As consumption of video and other bandwidth-intensive digital content surges, venture capitalists are increasingly seeking out developers of technologies that make distribution more efficient.
Companies offering so-called content delivery networks (CDNs) have attracted an impressive influx of capital from public market and private investors over the past year, and VCs say there is still room for more investment.
“The biggest opportunity today is to produce a next-generation CDN,” Chamath Palihapitiya, a principal at Mayfield Fund, said during a panel discussion on the future of digital media last week in Palo Alto, Calif. “But the amount of companies I see doing that as opposed to launching YouTube Version 6 … is unfortunate.”
One of the two CDN startups to raise money this year is Limelight Networks, which runs a profitable network for delivering live and on-demand digital media online for customers, such as YouTube. The Tempe, Ariz.-based company raised the year’s third largest round of capital in July, pulling in $130 million. Goldman Sachs & Co. put up the bulk of the investment ($110 million), while Oak Investment Partners chipped in $20 million, according to Thomson Financial (publisher of PE Week).
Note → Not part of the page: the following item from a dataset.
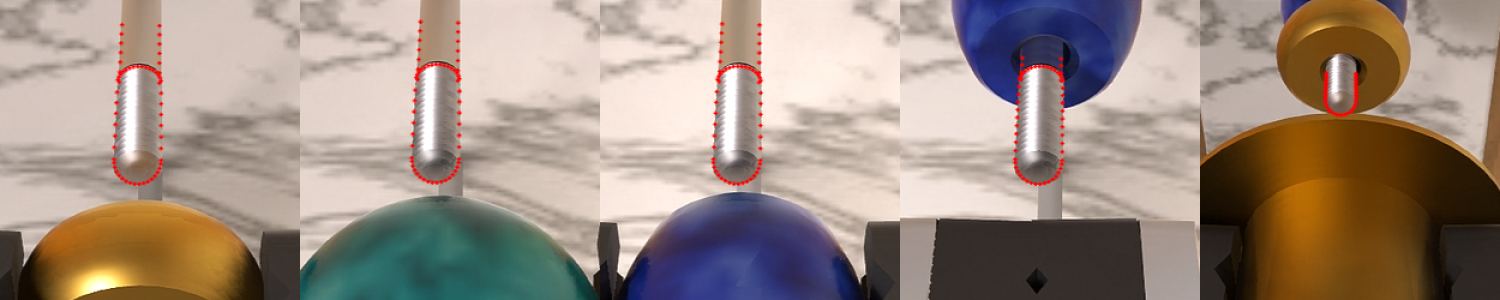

The mere fact that Goldman did the deal speaks to how hot the market is. In the month prior to the investment, LimeLight was sued for patent infringement by Akamai Technologies. One Silicon Valley VC told PE Week he passed on the deal because of the litigation. But the upside is that the company expects continued growth, particularly in the Asia-Pacific region. Last week, Limelight announced the opening of its new Asian headquarters in Singapore. Matthew Sturgess, who heads the new Limelight office, said in a press release that there is an enormous demand in Asia for “a high-performance, scalable solution to deliver video, music, games, software downloads and social media content over the Internet.”
Another CDN company poised for growth is CacheLogic. Not long after the LimeLight funding deal closed, CacheLogic pulled in a Series C round of $20 million led by Amadeus Capital Partners. (Previous investors 3i Group, Pentech Ventures and The Cambridge Gateway Fund also participated.)The Cambridge, England-based company provides peer-to-peer technology that allows Internet service providers to manage content on their networks.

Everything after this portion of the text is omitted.